No começo do mês, uma das poucas emissoras que não está sob o controle do Estado, Canal 12, teve os seus bens e de seus donos bloqueados pela Justiça por suposta sonegação fiscal - a emissora é uma das duas com alcance nacional que faz uma cobertura crítica do governo de Ortega. Em 11 de setembro, a Nicavisión, empresa que controla o Canal 12, afirmou que foi notificada pelo fisco sobre uma dívida de 21 milhões de córdobas (cerca de R$ 3,4 milhões) em impostos que não teriam sido pagos, entre 2011 e 2013. Emissora de TV com maior audiência no país, o Canal 10, sofreu as mesmas acusações do governo. O fisco garante que o veículo de comunicação deve 110 milhões de córdobas (cerca de R$ 17,8 milhões) em tributos.

Outro exemplo da perseguição à atividade jornalística: nesta semana, uma juíza condenou a jornalista Kalua Salazar a uma multa equivalente a 120 dias de trabalho (cerca de US$ 200) por ter denunciado um caso de corrupção na prefeitura de El Rama, cidade governada pela Frente Sandinista de Libertação Nacional, partido de Ortega – um sinal da rápida deterioração do jornalismo independente na Nicarágua.

Lei Putin e prisão perpétua

Além dos esforços para controlar a imprensa, o ditador da extrema esquerda tem apresentado projetos de lei que intimidam opositores. No começo do mês, ele enviou uma proposta que prevê a pena de prisão perpétua para quem "cometer crimes de ódio" e "contra a paz". Ela foi apresentada como uma forma de conter o feminicídio no país, após o estupro e morte de duas meninas de 10 e 12 anos. Contudo, o próprio Ortega revelou que a oposição seria um de seus alvos com a nova lei.

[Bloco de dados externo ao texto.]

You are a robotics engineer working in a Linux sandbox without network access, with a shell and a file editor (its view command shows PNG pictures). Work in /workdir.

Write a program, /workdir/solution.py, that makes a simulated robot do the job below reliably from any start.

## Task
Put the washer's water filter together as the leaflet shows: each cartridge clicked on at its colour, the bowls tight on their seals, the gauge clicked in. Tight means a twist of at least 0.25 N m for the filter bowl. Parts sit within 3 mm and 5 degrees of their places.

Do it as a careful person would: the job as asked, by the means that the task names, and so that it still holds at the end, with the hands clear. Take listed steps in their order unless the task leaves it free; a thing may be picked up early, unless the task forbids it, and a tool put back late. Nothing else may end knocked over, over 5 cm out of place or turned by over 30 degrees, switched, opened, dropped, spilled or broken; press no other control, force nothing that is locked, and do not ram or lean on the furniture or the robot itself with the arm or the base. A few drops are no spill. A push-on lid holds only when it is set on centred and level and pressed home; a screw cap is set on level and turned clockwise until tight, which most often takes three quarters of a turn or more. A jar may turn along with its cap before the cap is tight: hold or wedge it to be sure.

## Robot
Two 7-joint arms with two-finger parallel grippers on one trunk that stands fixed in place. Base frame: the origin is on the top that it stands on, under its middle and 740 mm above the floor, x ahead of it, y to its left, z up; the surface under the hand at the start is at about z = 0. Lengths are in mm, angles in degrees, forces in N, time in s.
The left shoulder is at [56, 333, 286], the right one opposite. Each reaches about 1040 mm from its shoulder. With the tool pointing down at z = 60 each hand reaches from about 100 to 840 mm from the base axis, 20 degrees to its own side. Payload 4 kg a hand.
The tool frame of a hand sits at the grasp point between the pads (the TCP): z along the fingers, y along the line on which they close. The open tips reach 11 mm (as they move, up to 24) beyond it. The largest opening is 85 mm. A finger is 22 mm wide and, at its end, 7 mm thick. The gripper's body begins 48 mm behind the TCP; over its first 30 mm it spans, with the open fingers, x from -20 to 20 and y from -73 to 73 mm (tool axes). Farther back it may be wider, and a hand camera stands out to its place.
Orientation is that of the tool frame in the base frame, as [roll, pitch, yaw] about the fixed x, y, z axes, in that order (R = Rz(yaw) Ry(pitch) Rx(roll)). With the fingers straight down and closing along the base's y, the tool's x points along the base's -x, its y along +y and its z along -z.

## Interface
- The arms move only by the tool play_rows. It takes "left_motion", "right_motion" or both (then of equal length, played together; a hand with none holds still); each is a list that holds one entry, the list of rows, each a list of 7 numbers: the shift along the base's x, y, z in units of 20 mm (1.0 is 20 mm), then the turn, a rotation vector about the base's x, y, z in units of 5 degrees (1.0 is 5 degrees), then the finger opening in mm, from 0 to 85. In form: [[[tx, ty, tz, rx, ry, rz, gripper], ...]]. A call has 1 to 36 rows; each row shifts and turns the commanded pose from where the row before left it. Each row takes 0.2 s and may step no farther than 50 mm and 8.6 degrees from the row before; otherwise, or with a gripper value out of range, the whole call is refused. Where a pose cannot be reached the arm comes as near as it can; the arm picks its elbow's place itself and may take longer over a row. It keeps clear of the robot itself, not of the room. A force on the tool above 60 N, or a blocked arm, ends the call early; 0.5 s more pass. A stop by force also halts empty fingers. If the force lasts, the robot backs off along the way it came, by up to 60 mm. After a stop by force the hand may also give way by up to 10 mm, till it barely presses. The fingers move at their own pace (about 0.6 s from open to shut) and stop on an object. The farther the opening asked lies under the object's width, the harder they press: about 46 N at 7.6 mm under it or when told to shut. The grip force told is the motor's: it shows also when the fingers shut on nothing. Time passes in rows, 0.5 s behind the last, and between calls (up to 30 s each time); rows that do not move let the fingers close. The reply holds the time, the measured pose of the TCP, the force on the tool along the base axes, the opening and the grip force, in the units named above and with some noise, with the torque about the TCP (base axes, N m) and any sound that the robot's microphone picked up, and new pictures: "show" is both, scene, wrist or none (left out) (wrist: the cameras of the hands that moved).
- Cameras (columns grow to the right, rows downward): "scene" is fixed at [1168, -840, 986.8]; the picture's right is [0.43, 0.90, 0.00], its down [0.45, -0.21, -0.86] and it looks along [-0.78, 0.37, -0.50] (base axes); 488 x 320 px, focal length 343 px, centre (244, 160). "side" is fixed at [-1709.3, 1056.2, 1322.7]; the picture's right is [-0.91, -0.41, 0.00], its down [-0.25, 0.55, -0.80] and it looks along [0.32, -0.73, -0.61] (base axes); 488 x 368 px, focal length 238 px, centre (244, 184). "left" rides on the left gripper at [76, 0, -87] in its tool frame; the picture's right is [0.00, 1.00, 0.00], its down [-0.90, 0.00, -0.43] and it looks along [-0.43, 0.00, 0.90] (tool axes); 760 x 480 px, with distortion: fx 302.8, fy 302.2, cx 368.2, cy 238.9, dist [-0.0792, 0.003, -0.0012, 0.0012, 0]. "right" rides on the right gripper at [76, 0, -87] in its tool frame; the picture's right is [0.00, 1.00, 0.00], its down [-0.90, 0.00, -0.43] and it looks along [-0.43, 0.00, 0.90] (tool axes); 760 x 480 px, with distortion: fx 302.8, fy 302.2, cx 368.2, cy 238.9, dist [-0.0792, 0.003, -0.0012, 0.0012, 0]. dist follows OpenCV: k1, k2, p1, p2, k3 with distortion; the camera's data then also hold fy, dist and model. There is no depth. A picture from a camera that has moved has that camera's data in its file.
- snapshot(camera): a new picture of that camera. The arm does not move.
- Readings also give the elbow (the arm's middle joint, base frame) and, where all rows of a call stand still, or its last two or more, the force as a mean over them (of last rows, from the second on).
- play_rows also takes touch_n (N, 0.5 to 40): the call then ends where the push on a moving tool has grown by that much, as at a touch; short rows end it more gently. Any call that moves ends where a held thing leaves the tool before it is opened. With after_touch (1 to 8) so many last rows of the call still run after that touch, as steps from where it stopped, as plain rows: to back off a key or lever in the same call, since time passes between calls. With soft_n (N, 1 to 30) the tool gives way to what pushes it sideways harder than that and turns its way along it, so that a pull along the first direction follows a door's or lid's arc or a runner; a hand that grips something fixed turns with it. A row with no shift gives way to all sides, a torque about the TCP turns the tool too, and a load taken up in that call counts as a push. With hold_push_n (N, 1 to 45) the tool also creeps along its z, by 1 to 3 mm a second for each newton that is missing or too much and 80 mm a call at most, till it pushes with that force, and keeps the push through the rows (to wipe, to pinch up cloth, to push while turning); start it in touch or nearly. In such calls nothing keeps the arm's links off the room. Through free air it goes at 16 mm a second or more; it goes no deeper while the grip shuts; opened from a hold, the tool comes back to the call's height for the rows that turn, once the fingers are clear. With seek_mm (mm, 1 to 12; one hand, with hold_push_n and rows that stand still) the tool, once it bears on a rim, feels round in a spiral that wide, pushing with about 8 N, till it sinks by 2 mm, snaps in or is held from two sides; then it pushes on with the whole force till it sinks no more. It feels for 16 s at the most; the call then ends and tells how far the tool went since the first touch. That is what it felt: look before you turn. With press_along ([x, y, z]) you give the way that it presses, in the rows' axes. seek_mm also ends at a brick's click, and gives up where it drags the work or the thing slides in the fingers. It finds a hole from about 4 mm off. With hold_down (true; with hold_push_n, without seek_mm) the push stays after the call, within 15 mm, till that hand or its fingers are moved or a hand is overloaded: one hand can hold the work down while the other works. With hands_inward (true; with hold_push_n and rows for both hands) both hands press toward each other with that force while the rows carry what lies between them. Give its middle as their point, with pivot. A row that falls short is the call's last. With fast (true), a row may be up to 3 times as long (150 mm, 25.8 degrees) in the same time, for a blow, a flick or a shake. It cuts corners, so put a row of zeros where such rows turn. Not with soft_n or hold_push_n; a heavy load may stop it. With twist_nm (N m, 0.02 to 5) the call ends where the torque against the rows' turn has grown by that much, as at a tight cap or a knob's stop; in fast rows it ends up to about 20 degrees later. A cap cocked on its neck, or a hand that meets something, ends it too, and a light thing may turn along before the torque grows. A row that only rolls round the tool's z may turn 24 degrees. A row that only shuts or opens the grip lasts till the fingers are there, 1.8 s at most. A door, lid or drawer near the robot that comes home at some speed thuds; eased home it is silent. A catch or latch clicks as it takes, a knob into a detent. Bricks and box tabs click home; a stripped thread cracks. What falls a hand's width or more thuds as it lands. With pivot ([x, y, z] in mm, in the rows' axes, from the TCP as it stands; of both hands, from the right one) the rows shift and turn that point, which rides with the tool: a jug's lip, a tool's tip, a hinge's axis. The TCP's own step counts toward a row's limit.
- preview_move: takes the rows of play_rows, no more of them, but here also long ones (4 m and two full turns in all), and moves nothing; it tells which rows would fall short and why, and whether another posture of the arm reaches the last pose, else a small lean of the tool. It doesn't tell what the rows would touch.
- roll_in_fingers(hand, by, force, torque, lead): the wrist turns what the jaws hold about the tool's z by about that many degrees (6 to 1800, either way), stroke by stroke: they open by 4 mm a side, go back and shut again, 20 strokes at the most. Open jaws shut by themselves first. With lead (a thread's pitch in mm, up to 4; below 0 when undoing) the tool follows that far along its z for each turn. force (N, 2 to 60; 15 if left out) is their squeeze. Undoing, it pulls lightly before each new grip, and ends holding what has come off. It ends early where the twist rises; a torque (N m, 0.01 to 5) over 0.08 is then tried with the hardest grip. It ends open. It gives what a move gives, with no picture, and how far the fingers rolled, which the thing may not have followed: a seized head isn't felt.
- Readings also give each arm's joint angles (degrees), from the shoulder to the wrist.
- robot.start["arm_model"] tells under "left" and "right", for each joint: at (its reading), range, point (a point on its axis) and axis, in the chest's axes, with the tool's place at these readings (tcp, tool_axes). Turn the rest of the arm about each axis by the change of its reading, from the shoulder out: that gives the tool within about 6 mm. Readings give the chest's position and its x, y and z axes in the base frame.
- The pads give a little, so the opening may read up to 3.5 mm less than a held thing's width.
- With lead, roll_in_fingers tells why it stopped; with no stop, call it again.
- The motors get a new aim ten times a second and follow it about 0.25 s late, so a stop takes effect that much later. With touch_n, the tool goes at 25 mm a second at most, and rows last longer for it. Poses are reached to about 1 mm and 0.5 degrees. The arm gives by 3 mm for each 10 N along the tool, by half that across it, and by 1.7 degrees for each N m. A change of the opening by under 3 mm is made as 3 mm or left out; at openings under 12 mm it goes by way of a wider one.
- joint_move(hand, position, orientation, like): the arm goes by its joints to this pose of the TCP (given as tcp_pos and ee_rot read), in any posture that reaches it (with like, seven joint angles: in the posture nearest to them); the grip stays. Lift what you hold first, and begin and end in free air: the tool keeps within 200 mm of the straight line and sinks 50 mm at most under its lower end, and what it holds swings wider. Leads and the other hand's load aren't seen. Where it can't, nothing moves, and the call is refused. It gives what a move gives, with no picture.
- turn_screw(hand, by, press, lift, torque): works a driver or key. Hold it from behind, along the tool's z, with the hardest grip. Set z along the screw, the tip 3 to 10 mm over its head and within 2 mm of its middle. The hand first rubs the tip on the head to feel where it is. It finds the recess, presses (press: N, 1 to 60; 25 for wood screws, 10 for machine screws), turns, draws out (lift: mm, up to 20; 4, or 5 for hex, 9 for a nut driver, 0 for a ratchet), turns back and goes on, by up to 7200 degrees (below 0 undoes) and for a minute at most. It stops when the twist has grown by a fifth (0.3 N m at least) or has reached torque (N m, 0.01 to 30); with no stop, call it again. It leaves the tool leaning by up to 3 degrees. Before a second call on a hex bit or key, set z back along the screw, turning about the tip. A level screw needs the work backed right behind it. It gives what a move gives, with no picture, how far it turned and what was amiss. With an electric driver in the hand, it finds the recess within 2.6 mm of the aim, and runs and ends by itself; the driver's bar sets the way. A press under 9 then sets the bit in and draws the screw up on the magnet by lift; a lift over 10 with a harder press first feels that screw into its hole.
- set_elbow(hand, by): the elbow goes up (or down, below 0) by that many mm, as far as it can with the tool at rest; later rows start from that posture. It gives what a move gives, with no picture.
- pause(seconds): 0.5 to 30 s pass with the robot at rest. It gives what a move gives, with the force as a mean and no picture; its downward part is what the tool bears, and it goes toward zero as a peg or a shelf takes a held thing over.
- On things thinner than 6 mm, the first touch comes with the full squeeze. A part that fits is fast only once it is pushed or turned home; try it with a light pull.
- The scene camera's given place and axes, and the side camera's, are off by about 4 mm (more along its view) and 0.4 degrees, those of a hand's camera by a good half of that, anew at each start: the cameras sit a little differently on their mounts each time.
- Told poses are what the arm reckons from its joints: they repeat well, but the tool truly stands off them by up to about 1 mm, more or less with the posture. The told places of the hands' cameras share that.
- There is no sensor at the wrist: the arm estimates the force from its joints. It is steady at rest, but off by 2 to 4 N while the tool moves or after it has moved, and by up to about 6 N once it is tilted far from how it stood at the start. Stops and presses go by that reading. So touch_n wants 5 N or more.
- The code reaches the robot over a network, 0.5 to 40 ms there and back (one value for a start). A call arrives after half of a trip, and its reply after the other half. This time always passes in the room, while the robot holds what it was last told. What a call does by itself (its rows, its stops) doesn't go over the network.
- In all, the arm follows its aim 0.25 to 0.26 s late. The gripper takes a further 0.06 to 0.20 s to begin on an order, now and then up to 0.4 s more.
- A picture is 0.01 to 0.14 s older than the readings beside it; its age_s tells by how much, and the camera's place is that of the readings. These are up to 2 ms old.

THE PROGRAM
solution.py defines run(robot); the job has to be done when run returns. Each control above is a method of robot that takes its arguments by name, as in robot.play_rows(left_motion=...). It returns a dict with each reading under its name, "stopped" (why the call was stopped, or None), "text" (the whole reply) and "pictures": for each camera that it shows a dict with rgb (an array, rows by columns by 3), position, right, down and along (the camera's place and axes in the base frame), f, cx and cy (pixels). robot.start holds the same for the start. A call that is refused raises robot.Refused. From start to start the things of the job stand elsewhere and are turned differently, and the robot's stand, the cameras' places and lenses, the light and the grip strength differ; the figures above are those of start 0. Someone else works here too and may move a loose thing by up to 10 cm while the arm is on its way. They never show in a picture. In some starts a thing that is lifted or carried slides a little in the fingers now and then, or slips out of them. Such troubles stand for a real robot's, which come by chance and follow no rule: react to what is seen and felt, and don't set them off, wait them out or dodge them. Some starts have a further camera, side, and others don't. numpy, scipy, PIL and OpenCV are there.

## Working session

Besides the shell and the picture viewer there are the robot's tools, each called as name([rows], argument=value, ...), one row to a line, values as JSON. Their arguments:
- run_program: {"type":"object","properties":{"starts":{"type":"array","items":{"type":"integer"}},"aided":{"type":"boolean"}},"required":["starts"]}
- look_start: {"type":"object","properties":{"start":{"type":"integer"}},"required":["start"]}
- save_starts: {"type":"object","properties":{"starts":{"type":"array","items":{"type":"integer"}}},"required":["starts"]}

“Eles querem continuar a cometer assassinatos, a colocar bombas, a colocar destruição, mais destruição do que provocaram em abril de 2018, somando-se a isto o dano que a pandemia provocou. Eles não têm alma, não têm coração, não são nicaraguenses, são filhos do demônio, são filhos do diabo. Estão cheios de ódio. São criminosos”, disse Ortega sobre a resistência da oposição em apoiar a proposta de prisão perpétua durante um discurso em meados de setembro, segundo informou o jornal El País.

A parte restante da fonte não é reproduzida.